On Monday, the Centers for Disease Control and Prevention announced its new Ebola strategy. It includes more training and more protective gear for hospital staff. The CDC is also encouraging states to designate certain hospitals for Ebola preparation. For example, New York Gov. Andrew Cuomo is designating eight Ebola “supercenters.”
The CDC is presuming that a few days is enough time to make a hospital Ebola-ready. That’s a gamble. A safer strategy would be to expand capacity at the nation’s four biocontainment hospitals, which have treated Ebola patients successfully without the virus spreading to a single health care worker.
Most Americans have virtually no risk of getting Ebola. But doctors and nurses treating an Ebola patient are at high risk, despite assurances by the CDC that their “protocols” work.
Until this week, CDC Director Thomas Frieden predicted that Ebola wouldn’t spread “widely” and any hospital could handle it. Those assurances proved untrue when Thomas Duncan, a Liberian traveler infected with the virus, went to Texas Health Presbyterian Hospital last month. He died, two nurses are now infected and fearing for their lives, and 75 other hospital staff are being monitored.
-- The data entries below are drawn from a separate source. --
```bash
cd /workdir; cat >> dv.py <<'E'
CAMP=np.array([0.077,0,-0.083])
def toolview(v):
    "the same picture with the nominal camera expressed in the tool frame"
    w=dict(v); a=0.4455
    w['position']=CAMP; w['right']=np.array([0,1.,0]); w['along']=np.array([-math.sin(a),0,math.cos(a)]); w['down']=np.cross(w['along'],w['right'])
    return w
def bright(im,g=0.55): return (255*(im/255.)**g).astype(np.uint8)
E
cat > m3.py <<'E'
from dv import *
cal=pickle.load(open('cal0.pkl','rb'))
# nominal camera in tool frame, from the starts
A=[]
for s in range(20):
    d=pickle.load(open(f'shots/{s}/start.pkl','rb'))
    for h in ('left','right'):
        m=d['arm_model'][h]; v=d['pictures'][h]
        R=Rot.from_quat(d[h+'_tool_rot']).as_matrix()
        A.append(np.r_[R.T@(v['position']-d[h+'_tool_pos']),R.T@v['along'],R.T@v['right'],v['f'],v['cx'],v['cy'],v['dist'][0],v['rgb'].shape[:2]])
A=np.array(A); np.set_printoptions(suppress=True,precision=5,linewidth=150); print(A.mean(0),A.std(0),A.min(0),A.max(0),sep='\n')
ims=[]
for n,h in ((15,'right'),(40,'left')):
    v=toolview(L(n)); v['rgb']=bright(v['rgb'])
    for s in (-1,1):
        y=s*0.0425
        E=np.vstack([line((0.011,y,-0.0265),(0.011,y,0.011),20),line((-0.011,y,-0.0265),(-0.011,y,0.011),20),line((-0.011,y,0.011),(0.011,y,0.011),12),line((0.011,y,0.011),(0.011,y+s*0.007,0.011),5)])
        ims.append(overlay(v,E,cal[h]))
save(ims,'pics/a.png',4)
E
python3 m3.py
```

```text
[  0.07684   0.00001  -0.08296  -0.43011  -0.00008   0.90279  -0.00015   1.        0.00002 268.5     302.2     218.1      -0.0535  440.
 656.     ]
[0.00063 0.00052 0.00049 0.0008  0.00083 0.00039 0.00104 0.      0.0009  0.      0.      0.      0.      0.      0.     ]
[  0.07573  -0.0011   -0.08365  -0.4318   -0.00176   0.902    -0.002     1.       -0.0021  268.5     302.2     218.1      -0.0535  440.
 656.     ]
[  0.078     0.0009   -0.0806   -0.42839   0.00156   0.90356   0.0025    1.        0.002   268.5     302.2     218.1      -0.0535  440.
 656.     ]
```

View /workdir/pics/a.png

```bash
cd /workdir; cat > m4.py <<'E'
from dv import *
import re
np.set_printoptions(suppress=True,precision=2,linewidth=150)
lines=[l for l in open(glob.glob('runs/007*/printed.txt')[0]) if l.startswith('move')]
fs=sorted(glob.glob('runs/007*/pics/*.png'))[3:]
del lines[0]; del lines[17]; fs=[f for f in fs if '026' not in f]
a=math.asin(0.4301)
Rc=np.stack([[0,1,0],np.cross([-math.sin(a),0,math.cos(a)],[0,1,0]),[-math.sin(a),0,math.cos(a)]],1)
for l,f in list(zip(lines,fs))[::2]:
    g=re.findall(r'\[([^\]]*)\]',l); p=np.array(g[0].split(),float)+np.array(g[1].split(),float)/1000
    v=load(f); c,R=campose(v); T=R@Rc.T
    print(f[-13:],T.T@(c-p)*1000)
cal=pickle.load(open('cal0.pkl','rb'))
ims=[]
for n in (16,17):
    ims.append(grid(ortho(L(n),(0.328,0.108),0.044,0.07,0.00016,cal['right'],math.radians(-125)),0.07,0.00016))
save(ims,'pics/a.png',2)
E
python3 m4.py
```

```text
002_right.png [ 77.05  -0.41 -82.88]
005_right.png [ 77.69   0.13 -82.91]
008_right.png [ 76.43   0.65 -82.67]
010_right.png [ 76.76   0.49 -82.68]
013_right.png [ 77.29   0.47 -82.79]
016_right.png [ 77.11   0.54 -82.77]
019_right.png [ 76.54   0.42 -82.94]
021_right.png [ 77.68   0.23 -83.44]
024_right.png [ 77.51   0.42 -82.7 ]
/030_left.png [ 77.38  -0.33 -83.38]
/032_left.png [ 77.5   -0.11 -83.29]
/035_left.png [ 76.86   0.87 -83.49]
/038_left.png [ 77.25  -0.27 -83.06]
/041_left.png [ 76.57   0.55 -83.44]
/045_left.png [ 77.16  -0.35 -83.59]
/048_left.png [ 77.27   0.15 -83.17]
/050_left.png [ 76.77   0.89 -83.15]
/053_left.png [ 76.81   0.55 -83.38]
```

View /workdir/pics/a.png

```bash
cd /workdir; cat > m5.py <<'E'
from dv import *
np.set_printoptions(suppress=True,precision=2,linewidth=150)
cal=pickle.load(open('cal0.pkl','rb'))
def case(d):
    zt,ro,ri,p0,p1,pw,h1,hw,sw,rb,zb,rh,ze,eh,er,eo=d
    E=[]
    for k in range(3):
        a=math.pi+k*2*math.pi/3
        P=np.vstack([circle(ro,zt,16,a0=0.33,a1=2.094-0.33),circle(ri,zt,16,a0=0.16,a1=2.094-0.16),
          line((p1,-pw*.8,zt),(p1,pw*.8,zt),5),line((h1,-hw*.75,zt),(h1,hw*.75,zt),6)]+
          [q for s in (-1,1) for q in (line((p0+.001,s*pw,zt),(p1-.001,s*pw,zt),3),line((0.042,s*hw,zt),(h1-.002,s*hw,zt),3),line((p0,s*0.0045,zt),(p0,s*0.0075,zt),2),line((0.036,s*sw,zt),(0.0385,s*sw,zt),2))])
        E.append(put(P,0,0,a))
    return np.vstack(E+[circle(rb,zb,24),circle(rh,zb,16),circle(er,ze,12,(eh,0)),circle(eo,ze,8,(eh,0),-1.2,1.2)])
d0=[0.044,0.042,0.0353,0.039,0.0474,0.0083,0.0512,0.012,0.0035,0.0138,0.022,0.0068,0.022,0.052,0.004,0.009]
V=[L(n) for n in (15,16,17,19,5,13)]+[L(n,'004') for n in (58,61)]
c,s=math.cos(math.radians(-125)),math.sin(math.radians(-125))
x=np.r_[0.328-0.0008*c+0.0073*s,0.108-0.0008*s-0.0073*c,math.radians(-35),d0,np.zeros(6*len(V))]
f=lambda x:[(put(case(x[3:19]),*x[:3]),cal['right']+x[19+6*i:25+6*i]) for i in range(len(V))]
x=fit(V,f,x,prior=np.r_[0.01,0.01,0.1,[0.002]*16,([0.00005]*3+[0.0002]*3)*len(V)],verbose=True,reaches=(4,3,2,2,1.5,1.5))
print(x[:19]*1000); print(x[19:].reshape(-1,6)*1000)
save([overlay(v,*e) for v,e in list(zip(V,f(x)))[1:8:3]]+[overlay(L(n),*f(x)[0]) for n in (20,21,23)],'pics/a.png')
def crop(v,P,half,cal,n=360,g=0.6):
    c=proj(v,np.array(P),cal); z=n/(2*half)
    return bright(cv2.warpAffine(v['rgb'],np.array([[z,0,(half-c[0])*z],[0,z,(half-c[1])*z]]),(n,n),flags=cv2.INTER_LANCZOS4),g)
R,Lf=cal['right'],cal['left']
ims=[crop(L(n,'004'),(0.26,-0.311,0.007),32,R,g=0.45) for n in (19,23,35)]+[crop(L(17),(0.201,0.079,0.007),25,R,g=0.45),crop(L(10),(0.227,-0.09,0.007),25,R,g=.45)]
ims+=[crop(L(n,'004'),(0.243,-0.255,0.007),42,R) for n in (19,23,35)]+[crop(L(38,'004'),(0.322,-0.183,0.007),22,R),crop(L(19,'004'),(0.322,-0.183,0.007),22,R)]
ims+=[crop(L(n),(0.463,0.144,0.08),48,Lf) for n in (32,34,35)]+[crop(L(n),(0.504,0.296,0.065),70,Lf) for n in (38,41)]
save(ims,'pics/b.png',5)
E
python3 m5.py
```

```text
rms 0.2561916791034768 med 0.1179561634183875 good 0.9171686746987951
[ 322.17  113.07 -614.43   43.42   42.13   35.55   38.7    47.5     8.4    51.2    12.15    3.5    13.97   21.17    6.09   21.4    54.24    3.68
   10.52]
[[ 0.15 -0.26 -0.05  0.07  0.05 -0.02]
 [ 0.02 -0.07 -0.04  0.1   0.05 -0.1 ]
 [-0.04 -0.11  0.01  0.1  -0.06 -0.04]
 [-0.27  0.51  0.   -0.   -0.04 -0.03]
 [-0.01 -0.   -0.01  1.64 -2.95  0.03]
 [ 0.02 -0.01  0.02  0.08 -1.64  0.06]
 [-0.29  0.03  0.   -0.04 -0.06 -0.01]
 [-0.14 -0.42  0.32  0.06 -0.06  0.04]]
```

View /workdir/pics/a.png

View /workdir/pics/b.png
Texas Health Presbyterian, a highly regarded 900-bed hospital, couldn’t handle Ebola. Betting on other hospitals to fare better is risky. It would be safer to transport any patient diagnosed with Ebola to one of the biocontainment centers in Georgia, Maryland, Montana and Nebraska. Last week, infected nurse Nina Pham was brought to the Maryland facility, and nurse Amber Vinson went to Georgia.
The hitch is that these four facilities together can treat only 11 patients. Compare that with the 100 to 150 people who enter the U.S. from Ebola-infected countries daily. Suspending travel visas from these countries is a no-brainer. So is expanding capacity at these four facilities, instead of outfitting hundreds of hospitals to treat Ebola. Hospitals should be prepared to recognize possible cases, isolate them and then call for help. Period.
Last summer, the CDC announced that doctors and nurses treating Ebola should wear a waterproof gown, gloves, goggles and a face shield. That guideline left the user’s head uncovered and skin exposed around the neck and wrists. Sean G. Kaufman, an infection expert at the biocontainment facility that successfully treated Dr. Kent Brantly and Nancy Writebol and is now treating Vinson, called the guideline “absolutely irresponsible and dead wrong.”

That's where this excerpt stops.